LA LISTA DELLA SPESA

Se continui a rimandare per colpa di un traguardo che ancora non hai visto

Cominci a dire che la gente fa sogni strani quando i tuoi sono peggio, ma non insisti.

La crisi ti fa stare male ma ti ci immedesimi nel nuovo governo

E il motivo è perché stavolta è più dura ma non è certo colpa di questo inverno.

Come le bambole rotte che se ne stanno in una stanza: occhi fissi, senza sguardo e senza memorie

Escono poco la sera da quando hanno perso i tempi allegri, tempi densi per i canta storie.

Se ti chiedi cosa aspetta l’artigiano a riparare quelle bambole

Forse è ora che capisci chi riesce a muovere le nuvole

Con la mente compressa dall’inutilità dell’indecisione

Sarebbe bello festeggiare la nascita della tua ragione.

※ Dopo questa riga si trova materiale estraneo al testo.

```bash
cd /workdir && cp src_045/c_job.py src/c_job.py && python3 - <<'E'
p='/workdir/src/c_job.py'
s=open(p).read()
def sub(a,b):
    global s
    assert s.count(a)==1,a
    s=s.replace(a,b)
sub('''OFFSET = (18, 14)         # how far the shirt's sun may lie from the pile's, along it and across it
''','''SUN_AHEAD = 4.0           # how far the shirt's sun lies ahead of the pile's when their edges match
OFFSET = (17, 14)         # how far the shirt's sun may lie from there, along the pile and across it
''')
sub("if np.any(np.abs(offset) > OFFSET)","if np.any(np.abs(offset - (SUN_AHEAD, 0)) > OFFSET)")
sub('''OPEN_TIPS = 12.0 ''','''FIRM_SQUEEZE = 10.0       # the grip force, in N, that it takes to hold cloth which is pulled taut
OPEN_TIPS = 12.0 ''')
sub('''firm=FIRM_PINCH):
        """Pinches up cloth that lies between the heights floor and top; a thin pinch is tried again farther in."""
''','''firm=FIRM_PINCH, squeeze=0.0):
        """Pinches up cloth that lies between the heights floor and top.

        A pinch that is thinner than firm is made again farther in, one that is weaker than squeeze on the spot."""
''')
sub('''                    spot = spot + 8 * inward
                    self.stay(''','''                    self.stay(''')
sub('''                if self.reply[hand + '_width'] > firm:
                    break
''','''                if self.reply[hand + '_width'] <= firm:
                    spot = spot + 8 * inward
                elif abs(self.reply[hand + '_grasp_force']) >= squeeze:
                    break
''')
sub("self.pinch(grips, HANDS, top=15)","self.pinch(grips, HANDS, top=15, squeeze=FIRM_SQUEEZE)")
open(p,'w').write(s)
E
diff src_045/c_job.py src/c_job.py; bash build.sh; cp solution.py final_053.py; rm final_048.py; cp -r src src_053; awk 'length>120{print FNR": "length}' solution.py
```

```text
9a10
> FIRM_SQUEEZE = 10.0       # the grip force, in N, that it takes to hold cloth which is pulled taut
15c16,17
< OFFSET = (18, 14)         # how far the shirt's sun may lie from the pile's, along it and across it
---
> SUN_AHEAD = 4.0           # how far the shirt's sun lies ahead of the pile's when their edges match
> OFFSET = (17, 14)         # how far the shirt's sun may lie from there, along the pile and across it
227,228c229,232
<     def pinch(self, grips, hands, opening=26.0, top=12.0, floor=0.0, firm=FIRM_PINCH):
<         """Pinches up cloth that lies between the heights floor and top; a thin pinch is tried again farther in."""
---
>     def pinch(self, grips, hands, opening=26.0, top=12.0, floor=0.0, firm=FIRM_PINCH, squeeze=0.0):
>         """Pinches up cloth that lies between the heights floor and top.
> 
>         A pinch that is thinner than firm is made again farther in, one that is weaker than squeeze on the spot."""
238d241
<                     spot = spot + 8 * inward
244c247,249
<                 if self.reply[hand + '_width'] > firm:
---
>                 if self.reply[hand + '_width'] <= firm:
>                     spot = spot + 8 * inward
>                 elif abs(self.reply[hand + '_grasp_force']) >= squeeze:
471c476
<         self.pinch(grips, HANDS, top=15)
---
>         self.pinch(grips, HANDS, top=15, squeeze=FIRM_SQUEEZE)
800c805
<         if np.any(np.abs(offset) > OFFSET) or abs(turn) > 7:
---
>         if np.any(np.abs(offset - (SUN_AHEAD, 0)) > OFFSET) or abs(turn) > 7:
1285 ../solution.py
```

Aspetto che una città mi tolga il respiro, hai pensato

E quel momento ti sembra sempre piuttosto tradito

E nei tuoi sogni hai pure un marito poeta

Ma è un ricordo impuro che invece ti aggroviglia la meta.

Saranno i tagli a mettere una certa ansia,

o perché la paura ti assale già solo se un cane abbaia.

Sarà banalmente una pensione corta quella che ti aspetta

Ma è solo la tua voglia quella che ha bisogno di fretta.

M.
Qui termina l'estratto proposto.